You first need to install CUDA and docker on your machine: https://www.celantur.com/blog/run-cuda-in-docker-on-linux/
docker run --rm --privileged --gpus all -it leeleo3x/hfuse:latest bash
Note that we have provided pre-fused kernels and you can skip this step.
- Fuse DL kernels:
cd /root
mkdir fused-torch
cd fused-torch
HFUSE_PARALLEL=1 ../HFuse/build/tools/llvm-smart-fuser/llvm-smart-fuser ../HFuse/configs/ml_fusion.yaml ../HFuse/configs/ml_kernels.yaml ../TorchKernel/fused/
- Fuse crypto kernels:
cd /root
mkdir fused-crypto
cd fused-crypto
HFUSE_PARALLE=0 ../HFuse/build/tools/llvm-smart-fuser/llvm-smart-fuser ../HFuse/configs/crypto_fusion.yaml ../HFuse/configs/crypto_kernels.yaml ../ethminer/libethash-cuda
You may use HFUSE_PARALLEL
to enable parallel fusing.
Note that you can only use it while fusing DL kernels.
Fusing all kernels takes ~30min.
- Next, you need to move the fused kernels to the corresponding folders.
cd /root
mv ./fused-torch/* ./TorchKernel/fused
mv ./fused-crypto/* ./ethminer/libethash-cuda/
-
Note: HFuse makes several implace modifications of the input kernels due to the limitation of Clang Toolchain. If you cancel a fusing task (Ctrl-C) or the system crashes due to unknown reseaons. You need to go to the source file repo and revert all changes made by HFuse.
-
To revert changes of crypto kernels:
cd /root/ethminer/
git checkout .
- To revert changes of DL kernels:
cd /root/TorchKernel
git checkout .
- Build DL kernels:
cd /root/TorchKernel
./build.sh
- Build crypto kernels:
cd /root/ethminer
mkdir build
cd build
cmake ..
make fuser -j4
Building two projects take ~30min.
- To run DL kernels
cd /root/TorchKernel
/usr/local/cuda-11.5/bin/nvprof --csv --log-file performance.csv python3 ./call_{arch}.py
/usr/local/cuda-11.5/bin/nvprof -f -o dl.nvprof python3 ./call_{arch}.py
python3 ~/nvprof2json/nvprof2json.py dl.nvprof > dl.json
And repace {arch} with the GPU you use (1080 or v100).
- To run crypto kernels
cd /root/ethminer
/usr/local/cuda-11.5/bin/nvprof --csv --log-file performance.csv ./build/fuse/fuser
/usr/local/cuda-11.5/bin/nvprof -f -o crypto.nvprof ./build/fuse/fuser
python3 ~/nvprof2json/nvprof2json.py crypto.nvprof > crypto.json
The execution time of each kernel are stored in /root/ethminer/performance.csv
and /root/TorchKernel/performance.csv
.
- To visualize kernel execution time results (Figure 7)
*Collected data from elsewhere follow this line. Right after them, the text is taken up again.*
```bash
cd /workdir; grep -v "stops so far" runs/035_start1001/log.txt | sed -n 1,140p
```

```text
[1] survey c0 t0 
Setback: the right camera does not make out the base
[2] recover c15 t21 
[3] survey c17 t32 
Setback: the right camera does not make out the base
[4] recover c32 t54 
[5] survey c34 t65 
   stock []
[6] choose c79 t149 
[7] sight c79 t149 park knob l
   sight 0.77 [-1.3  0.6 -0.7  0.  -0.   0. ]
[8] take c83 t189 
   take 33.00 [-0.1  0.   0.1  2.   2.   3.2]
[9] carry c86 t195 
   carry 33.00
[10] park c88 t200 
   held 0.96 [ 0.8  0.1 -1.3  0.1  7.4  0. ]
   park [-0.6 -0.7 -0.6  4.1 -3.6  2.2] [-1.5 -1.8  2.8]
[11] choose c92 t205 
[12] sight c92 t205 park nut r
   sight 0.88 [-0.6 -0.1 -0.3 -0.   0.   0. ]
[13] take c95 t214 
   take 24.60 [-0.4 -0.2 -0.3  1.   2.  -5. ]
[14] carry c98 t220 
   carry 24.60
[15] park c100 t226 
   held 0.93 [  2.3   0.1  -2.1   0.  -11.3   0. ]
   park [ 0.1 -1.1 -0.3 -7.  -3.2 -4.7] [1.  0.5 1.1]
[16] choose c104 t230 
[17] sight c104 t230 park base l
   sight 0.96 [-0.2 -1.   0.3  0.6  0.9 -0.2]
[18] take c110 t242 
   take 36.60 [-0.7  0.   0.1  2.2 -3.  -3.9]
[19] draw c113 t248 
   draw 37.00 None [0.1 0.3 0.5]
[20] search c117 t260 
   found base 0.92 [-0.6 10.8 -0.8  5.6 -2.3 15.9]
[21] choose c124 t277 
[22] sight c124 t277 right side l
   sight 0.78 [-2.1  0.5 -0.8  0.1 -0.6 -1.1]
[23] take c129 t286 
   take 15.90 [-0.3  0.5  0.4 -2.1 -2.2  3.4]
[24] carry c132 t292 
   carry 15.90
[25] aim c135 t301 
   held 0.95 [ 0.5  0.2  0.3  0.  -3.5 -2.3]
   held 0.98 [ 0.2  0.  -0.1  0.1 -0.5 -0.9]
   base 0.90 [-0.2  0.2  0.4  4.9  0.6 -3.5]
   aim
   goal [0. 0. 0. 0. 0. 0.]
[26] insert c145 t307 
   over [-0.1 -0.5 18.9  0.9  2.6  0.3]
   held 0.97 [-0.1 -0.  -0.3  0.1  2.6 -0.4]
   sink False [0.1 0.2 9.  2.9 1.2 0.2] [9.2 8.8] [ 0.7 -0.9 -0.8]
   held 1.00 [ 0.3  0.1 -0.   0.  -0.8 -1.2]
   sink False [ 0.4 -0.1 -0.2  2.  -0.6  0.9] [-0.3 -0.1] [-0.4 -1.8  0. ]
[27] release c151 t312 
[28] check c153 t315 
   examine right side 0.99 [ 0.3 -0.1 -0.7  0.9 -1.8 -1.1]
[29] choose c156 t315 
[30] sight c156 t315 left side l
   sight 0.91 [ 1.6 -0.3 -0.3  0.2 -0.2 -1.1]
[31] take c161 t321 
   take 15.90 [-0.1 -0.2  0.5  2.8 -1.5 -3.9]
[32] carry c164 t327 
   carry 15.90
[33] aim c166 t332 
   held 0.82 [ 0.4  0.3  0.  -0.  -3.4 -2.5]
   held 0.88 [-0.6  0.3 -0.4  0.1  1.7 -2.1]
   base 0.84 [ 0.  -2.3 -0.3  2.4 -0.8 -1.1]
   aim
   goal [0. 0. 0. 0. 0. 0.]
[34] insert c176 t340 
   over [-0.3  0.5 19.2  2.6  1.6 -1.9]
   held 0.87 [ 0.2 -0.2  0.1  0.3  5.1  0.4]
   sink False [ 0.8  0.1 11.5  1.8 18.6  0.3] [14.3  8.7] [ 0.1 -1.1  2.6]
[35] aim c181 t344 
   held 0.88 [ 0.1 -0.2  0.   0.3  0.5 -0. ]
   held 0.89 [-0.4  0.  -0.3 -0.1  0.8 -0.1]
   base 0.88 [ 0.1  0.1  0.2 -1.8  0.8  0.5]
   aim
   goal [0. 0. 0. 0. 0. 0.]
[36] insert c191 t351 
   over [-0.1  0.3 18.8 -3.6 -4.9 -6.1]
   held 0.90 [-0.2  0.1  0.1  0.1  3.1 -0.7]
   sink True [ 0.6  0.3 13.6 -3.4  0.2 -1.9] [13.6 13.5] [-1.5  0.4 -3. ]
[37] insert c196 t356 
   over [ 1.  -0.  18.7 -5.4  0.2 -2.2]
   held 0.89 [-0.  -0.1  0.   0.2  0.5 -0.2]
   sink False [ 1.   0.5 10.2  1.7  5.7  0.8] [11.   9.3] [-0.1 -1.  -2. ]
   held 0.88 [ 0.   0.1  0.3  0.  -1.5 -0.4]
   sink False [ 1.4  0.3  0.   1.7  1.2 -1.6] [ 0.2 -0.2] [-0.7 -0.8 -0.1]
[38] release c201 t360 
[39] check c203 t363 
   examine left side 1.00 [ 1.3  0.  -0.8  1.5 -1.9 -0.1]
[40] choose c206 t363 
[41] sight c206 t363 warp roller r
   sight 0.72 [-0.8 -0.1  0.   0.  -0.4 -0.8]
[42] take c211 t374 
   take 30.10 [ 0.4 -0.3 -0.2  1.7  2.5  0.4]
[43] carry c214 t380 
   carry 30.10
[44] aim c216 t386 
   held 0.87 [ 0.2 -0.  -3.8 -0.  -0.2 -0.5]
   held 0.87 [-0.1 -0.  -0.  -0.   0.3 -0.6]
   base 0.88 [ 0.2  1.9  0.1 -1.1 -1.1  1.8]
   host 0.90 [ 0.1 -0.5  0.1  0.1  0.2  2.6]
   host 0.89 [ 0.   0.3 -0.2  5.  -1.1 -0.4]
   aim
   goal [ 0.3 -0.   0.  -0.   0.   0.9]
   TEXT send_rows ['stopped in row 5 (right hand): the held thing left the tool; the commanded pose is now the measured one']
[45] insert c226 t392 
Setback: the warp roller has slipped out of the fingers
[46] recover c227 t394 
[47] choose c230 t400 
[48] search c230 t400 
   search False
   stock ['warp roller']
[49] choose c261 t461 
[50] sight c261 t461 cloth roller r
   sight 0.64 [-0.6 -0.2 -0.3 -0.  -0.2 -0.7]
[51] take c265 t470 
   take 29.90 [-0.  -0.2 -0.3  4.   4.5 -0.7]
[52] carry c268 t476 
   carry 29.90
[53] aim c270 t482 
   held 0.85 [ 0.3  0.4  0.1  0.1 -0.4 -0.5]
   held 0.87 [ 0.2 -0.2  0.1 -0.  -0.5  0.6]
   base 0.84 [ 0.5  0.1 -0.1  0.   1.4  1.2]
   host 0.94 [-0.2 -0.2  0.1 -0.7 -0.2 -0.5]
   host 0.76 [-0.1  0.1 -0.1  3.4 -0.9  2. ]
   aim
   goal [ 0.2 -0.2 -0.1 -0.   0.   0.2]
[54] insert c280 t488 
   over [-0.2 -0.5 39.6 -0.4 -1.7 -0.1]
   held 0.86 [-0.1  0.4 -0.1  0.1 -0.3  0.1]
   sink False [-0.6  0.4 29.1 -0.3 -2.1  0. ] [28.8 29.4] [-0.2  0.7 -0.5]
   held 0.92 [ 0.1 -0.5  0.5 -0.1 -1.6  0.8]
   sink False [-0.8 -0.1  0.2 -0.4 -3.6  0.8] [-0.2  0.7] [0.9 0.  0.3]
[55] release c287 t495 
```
mv /root/TorchKernel/dl.json /root/HFuse/scripts/data-new
mv /root/ethminer/crypto.json /root/HFuse/scripts/data-new
cd /root/HFuse/scripts/
python3 analyze_nvprof.py ./data-new/dl.json ./data-new/crypto.json
The graph is stored in /root/HFuse/scripts/fused.png
- To collect kernel metrics (Figure 8)
cd /root/ethminer
/usr/local/cuda-11.5/bin/nvprof --csv --log-file metrics.csv --events "elapsed_cycles_pm" --metrics "issue_slot_utilization,achieved_occupancy,stall_memory_dependency" ./build/fuse/fuser
cd /root/TorchKernel
/usr/local/cuda-11.5/bin/nvprof --csv --log-file metrics.csv --events "elapsed_cycles_pm" --metrics "issue_slot_utilization,achieved_occupancy,stall_memory_dependency" python3 call.py
You will see the metrics in /root/ethminer/metrics.csv
and /root/TorchKernel/metrics.csv
files. Each row shows the name of the
kenel, the types of the metrics collected, and the value of the metrics.